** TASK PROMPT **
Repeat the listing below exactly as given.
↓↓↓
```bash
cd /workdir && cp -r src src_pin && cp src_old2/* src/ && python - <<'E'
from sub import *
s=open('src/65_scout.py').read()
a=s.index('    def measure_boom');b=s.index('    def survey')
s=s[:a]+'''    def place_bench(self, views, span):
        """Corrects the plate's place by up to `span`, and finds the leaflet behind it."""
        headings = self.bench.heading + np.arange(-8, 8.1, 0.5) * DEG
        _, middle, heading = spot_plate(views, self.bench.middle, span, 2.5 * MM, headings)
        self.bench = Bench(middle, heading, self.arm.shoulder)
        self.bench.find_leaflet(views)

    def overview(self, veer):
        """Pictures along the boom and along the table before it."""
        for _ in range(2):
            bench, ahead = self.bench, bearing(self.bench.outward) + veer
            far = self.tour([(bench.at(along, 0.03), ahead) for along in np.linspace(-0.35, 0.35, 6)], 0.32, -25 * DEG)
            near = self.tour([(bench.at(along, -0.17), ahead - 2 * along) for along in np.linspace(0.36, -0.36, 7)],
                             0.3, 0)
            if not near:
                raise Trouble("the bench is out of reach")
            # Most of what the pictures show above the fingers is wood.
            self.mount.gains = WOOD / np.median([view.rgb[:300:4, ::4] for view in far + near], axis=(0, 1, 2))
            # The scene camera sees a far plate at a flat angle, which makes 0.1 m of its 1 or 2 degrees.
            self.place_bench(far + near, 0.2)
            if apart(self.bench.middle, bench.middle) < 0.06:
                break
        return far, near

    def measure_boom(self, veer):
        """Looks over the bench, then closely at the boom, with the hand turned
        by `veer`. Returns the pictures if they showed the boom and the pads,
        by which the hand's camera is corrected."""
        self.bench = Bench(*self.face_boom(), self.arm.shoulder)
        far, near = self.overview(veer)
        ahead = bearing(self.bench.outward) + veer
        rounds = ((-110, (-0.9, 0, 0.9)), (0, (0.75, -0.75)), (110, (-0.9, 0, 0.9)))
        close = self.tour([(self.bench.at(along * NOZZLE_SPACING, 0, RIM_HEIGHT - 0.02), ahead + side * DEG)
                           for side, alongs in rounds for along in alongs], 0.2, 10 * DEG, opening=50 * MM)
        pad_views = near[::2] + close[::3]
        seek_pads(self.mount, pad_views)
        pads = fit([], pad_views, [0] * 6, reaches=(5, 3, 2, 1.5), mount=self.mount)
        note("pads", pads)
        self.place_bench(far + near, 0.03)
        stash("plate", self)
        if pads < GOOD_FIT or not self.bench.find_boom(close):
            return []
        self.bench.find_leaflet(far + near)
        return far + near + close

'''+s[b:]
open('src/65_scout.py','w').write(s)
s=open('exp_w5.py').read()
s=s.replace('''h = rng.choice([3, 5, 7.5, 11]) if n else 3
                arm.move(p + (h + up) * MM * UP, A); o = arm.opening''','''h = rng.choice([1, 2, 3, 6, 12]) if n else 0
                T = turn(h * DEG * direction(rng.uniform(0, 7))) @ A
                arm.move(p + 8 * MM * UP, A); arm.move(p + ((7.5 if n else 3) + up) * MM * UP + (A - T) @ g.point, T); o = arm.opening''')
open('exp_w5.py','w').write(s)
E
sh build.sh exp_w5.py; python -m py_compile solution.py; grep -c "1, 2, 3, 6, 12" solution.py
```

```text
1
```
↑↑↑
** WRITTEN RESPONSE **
```bash
cd /workdir && cp -r src src_pin && cp src_old2/* src/ && python - <<'E'
from sub import *
s=open('src/65_scout.py').read()
a=s.index('    def measure_boom');b=s.index('    def survey')
s=s[:a]+'''    def place_bench(self, views, span):
        """Corrects the plate's place by up to `span`, and finds the leaflet behind it."""
        headings = self.bench.heading + np.arange(-8, 8.1, 0.5) * DEG
        _, middle, heading = spot_plate(views, self.bench.middle, span, 2.5 * MM, headings)
        self.bench = Bench(middle, heading, self.arm.shoulder)
        self.bench.find_leaflet(views)

    def overview(self, veer):
        """Pictures along the boom and along the table before it."""
        for _ in range(2):
            bench, ahead = self.bench, bearing(self.bench.outward) + veer
            far = self.tour([(bench.at(along, 0.03), ahead) for along in np.linspace(-0.35, 0.35, 6)], 0.32, -25 * DEG)
            near = self.tour([(bench.at(along, -0.17), ahead - 2 * along) for along in np.linspace(0.36, -0.36, 7)],
                             0.3, 0)
            if not near:
                raise Trouble("the bench is out of reach")
            # Most of what the pictures show above the fingers is wood.
            self.mount.gains = WOOD / np.median([view.rgb[:300:4, ::4] for view in far + near], axis=(0, 1, 2))
            # The scene camera sees a far plate at a flat angle, which makes 0.1 m of its 1 or 2 degrees.
            self.place_bench(far + near, 0.2)
            if apart(self.bench.middle, bench.middle) < 0.06:
                break
        return far, near

    def measure_boom(self, veer):
        """Looks over the bench, then closely at the boom, with the hand turned
        by `veer`. Returns the pictures if they showed the boom and the pads,
        by which the hand's camera is corrected."""
        self.bench = Bench(*self.face_boom(), self.arm.shoulder)
        far, near = self.overview(veer)
        ahead = bearing(self.bench.outward) + veer
        rounds = ((-110, (-0.9, 0, 0.9)), (0, (0.75, -0.75)), (110, (-0.9, 0, 0.9)))
        close = self.tour([(self.bench.at(along * NOZZLE_SPACING, 0, RIM_HEIGHT - 0.02), ahead + side * DEG)
                           for side, alongs in rounds for along in alongs], 0.2, 10 * DEG, opening=50 * MM)
        pad_views = near[::2] + close[::3]
        seek_pads(self.mount, pad_views)
        pads = fit([], pad_views, [0] * 6, reaches=(5, 3, 2, 1.5), mount=self.mount)
        note("pads", pads)
        self.place_bench(far + near, 0.03)
        stash("plate", self)
        if pads < GOOD_FIT or not self.bench.find_boom(close):
            return []
        self.bench.find_leaflet(far + near)
        return far + near + close

'''+s[b:]
open('src/65_scout.py','w').write(s)
s=open('exp_w5.py').read()
s=s.replace('''h = rng.choice([3, 5, 7.5, 11]) if n else 3
                arm.move(p + (h + up) * MM * UP, A); o = arm.opening''','''h = rng.choice([1, 2, 3, 6, 12]) if n else 0
                T = turn(h * DEG * direction(rng.uniform(0, 7))) @ A
                arm.move(p + 8 * MM * UP, A); arm.move(p + ((7.5 if n else 3) + up) * MM * UP + (A - T) @ g.point, T); o = arm.opening''')
open('exp_w5.py','w').write(s)
E
sh build.sh exp_w5.py; python -m py_compile solution.py; grep -c "1, 2, 3, 6, 12" solution.py
```

```text
1
```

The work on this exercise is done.